Questa ne diede la prova
coll’interessamento affettuoso dimostrato durante la breve sua malattia, nel
gorgoglio generale per la sua immatura morte, nella prestazione gentile dei
privati e delle associazioni sia nel sovvenire la sua povertà come nel rendere
più solenni i funerali.
I funerali stabiliti per le ore
10 di sabato 2 corrente riuscirono senza ombra di esagerazione un vero trionfo.
Tutta la popolazione vi
partecipò; dalle autorità comunali ai bambini dell’Asilo condotti dalle
reverende Suore; dalle Confraternite e Sodalizi, al Corpo musicale, ai ragazzi
della scuola, guidati dal corpo insegnante. Un gruppo numeroso di sacerdoti
venuti dai paesi vicini e lontani, una
larga rappresentanza dei compagni in cotta salmodiò durante le esequie
imponentissime. La chiesa non bastava a contenere la folla devota e lacrimante.
In chiesa, terminata la Santa
Messa, il parroco, visibilmente commosso, tessé l’elogio del venerato suo
coadiutore; al cimitero prima che la salma scendesse nella tomba donata da una
famiglia generosa, un socio dell’Unione Giovanile e due compagni fra le lacrime
dei presenti porsero l’ultimo saluto. Azzate in quel momento ha ritrovato e
manifestato l’antica anima cristiana e la sua devozione al ministro del
Signore!
(Estratto dal Liber Chronicus
della Parrocchia di Azzate).
Coadiutore col parroco don Alessandro Vanetti, di cui fu
validissimo collaboratore soprattutto nell’opera di assistenza spirituale ai
giovani, rimase ad Azzate solo 5 mesi e morì ad appena 31 anni, lasciando però
un vuoto e un grande rimpianto tra la popolazione.
Ordinato sacerdote la festa di Pasqua del 1924, fu mandato a
Varenna, sul lago di Como. Ai primi di agosto dell’anno successivo fu destinato
alla parrocchia di Azzate.
Già sofferente, non risparmiò le sue energie sacerdotali che
logorarono ulteriormente le sue già deboli forze. Colpito da polmonite durante
la Novena di Natale, che si cambiò in meningite, chiuse la sua vita il giorno
31 dicembre 1925, poco prima che l’anno tramontasse.
Nei cinque mesi della sua permanenza ad Azzate, se non poté
attuare, per la salute malferma e il troppo breve tempo, l’ambizioso programma
concepito per l’educazione dei giovani, seppe farsi amare dal parroco che lo
apprezzava grandemente e dalla popolazione tutta.
Di pietà sincera e profonda, era felice quando gli era
possibile passare lunghe ore in silenziosa preghiera ai piedi dell’altare; è
così che lo ricordano quanti lo conobbero.
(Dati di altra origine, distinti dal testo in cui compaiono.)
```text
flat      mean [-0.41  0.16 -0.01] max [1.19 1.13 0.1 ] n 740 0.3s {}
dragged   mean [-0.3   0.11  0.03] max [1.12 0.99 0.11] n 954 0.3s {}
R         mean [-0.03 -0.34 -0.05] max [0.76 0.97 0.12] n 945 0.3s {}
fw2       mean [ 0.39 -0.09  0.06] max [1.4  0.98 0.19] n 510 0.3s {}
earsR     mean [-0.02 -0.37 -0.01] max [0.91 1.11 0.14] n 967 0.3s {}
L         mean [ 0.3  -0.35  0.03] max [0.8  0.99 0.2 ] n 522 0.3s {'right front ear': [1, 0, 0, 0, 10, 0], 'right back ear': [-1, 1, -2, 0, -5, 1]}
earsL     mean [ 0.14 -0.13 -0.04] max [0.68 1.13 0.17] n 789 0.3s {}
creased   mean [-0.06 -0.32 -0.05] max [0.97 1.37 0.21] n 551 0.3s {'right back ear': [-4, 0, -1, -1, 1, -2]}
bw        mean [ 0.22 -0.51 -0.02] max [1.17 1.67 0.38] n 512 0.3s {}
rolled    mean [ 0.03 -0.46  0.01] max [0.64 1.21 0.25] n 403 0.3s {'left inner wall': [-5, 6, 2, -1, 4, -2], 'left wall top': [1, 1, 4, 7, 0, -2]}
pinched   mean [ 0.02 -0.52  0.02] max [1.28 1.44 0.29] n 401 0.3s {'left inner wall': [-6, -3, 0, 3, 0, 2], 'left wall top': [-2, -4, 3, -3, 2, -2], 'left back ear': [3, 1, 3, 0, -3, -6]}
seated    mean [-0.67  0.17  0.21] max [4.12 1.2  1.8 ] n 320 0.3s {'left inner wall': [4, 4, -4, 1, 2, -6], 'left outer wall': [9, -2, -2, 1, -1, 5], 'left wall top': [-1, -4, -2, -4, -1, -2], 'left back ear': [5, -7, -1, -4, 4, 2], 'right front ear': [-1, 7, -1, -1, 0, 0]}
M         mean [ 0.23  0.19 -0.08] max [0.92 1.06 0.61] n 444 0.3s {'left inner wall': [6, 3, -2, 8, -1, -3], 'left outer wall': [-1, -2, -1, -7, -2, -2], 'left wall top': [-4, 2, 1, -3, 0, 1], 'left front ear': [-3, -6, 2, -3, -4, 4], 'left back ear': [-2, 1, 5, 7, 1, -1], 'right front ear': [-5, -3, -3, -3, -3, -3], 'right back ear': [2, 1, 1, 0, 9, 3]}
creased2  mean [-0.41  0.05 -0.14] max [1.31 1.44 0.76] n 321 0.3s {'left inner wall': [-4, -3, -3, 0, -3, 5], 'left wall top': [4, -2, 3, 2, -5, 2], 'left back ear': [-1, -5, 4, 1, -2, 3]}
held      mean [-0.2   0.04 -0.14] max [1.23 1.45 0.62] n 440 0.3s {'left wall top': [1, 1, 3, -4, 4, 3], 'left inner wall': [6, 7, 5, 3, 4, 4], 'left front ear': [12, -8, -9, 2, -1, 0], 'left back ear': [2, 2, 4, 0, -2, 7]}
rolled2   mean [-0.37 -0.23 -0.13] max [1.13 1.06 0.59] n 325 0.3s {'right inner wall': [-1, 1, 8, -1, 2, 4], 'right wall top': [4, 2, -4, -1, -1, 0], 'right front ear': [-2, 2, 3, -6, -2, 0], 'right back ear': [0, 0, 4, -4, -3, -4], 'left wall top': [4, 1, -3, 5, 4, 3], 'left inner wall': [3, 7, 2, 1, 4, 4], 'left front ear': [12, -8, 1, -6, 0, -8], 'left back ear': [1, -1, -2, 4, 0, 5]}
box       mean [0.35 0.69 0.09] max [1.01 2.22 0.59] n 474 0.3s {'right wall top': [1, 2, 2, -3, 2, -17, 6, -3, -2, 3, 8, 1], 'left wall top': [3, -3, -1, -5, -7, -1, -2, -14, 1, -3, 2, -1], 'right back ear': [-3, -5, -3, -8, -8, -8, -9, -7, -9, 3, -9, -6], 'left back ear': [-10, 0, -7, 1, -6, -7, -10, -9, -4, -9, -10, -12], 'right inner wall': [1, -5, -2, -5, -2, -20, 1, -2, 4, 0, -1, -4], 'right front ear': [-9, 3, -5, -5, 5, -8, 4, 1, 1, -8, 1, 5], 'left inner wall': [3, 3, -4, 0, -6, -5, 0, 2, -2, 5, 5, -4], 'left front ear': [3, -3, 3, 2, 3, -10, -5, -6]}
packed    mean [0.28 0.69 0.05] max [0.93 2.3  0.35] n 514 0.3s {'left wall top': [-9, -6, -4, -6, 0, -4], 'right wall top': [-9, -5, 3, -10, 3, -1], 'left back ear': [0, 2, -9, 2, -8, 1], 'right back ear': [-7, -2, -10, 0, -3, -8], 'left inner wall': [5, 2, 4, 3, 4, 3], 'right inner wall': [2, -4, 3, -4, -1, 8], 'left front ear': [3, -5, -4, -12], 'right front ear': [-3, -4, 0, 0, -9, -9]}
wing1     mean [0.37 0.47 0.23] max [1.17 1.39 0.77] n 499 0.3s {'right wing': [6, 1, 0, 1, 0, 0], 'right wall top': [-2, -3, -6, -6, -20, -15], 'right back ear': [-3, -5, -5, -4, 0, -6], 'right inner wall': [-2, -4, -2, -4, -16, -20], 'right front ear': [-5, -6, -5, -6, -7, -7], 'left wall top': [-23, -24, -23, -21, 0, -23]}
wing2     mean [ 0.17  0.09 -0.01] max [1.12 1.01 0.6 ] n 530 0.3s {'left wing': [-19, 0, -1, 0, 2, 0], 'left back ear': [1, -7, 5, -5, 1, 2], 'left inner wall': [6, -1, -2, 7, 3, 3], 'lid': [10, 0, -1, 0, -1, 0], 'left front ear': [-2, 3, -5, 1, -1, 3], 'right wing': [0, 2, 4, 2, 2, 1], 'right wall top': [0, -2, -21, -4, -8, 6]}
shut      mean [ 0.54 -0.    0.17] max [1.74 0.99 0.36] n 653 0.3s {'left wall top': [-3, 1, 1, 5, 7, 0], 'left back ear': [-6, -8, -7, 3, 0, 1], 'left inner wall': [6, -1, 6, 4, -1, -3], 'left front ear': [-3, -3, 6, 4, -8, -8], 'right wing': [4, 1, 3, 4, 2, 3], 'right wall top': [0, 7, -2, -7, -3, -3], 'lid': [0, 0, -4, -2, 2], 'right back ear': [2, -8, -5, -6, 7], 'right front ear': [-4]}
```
U seppellito nel vecchio cimitero di San Rocco in un loculo
della tomba della famiglia Baroffio. Nel 1024 i suoi resti furono trasferiti
nel nuovo cimitero di Vegonno. Un trafiletto del “Luce” di allora recita così:
“ A 16 anni di distanza dalla sua morte,
molti ancora ricordano il giovane pretino, o meglio il prete lungo lungo,
magro, tutto ardente di zelo pei giovani, per gli ammalati, per il fasto delle
sue funzioni! Pochi ebbero l’occasione di conoscerlo a fondo, perché visse poco
ad Azzate, ma quando morì tutti andarono dicendo: era un santo prete! La
famiglia Baroffio aveva caritatevolmente concesso un loculo della propria
tomba. Don Rota non aveva né padre né madre, e neppure un fratello, e il
Signore l’aveva ordinato sacerdote nella sua Chiesa per brevi anni per farlo
Sacerdote in eterno lassù in Paradiso”.
(Estratto da G. Moreno Vazzoler, Azzate, vicende storico-ecclesiali,
Parrocchia della Natività di Maria Vergine, Azzate 1996, pag. 269).